Mrs. Ashby patterned her coat on a man’s dressing gown. She cut it large, so it could be stuffed with pillows, or worn by men of varying widths. The tuque she stitched from scraps. Ditto the stockings. “On our farms are wild rabbits which are now turning white,” she wrote. A Santa suit required seven skins, fat and meat removed. Preferably tanned. “Trim off the ragged edges (the tail and legs) and with a sharp knife carefully cut the skin into a long strip.” Strips adorned cuffs and cap. A single skin was used for a collar.

In 1915, a Prairie newspaper printed a recipe for readers – a simple solution: alum and water. The solution wasn’t pricy, wasn’t poisonous. It fireproofed fabric. “The use of this solution is a safety measure which should be employed for pageants, carnivals, and receptions… and as a safeguard at all amateur Christmastide and New Year displays.” The alternative could be agonizing. In 1905, a teenager in Victoria dressed up as Santa for her high school holiday pageant. Her robe grazed a candle. Students stampeded. It took her teacher minutes to smother Santa’s suit. In 1929, a union of travelling salesmen sponsored a pageant for Winnipeg children. Santa lit a cigarette while waiting to go onstage. His beard caught fire. Fire spread to the suit. Flannel burned fast, fur trimmings took some time. Spectators tore off the costume. Santa survived but was sent to hospital suffering burns to his face, legs, arms, torso and hands.
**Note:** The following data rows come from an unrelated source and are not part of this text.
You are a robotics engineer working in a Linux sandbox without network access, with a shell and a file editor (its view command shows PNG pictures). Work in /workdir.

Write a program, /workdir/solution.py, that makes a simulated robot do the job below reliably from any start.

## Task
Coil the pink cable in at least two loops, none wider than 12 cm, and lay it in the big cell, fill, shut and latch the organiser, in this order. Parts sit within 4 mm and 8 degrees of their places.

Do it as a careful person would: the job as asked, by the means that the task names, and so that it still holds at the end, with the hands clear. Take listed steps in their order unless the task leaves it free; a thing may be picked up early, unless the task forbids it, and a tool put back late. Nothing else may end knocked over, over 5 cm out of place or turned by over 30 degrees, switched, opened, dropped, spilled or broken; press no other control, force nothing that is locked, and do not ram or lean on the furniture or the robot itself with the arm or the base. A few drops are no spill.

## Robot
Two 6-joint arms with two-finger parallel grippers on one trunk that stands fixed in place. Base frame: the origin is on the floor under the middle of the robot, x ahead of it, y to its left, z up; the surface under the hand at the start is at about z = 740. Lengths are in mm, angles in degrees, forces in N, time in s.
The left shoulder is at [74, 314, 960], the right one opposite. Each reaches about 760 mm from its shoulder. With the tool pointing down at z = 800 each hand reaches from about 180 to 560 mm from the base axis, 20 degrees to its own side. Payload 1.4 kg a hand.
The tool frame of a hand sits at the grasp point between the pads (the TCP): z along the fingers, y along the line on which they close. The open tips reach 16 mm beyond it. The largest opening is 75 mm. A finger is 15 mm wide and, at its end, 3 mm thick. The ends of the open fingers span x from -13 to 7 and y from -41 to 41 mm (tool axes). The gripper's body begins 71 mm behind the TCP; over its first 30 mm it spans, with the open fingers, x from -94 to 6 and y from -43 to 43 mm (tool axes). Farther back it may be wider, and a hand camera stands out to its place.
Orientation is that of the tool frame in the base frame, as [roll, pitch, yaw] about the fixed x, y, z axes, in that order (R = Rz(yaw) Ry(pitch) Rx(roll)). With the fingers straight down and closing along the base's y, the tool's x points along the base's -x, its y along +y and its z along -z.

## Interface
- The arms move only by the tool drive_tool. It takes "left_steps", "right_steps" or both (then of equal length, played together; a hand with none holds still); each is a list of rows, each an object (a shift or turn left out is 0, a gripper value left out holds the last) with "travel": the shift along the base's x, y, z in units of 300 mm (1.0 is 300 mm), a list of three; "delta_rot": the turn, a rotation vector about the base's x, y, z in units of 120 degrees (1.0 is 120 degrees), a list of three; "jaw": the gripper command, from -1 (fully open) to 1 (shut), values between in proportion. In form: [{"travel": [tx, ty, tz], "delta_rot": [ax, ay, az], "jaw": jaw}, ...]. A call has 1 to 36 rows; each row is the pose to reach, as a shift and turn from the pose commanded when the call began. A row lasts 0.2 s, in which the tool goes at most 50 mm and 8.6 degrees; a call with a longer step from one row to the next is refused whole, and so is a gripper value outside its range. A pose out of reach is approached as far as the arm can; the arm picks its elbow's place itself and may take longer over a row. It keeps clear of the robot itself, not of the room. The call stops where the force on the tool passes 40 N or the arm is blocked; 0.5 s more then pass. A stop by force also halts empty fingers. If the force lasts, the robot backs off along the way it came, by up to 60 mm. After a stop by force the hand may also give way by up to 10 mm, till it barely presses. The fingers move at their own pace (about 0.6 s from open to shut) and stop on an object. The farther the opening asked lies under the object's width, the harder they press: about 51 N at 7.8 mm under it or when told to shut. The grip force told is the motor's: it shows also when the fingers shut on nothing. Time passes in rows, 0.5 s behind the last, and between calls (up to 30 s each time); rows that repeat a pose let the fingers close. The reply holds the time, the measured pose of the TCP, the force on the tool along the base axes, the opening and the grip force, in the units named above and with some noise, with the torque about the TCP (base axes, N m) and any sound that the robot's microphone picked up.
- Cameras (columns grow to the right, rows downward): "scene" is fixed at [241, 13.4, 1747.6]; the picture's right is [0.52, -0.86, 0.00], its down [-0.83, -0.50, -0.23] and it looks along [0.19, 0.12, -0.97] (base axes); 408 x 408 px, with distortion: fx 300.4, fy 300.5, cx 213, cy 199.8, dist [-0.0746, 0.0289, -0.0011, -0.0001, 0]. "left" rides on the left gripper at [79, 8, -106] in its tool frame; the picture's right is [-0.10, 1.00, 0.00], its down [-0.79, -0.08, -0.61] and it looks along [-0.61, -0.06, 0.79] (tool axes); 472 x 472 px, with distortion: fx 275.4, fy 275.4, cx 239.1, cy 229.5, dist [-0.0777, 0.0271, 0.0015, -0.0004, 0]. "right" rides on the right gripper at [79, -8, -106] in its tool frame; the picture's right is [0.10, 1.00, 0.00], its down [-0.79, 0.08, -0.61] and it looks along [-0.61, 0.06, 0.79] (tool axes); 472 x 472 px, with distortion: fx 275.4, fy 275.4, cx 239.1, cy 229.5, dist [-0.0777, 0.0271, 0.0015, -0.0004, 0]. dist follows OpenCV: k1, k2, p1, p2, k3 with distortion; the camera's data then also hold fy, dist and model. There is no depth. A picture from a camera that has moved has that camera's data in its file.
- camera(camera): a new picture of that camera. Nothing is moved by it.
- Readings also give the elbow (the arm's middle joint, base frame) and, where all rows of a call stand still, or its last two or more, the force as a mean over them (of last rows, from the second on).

According to Santa Victor, the first professional Santa suits became available in the 1930s. “Charles Howard was the first department store Santa,” he says. Howard had trouble buying quality Santa suits, so he started the Santa Claus Suit & Equipment Co. The first firm specializing in Santa suits, red velvet with real rabbit furbelows. He sold them to students of his Santa school. He sold them to Macy’s. Santas sported them during Macy’s annual Thanksgiving Day Parade.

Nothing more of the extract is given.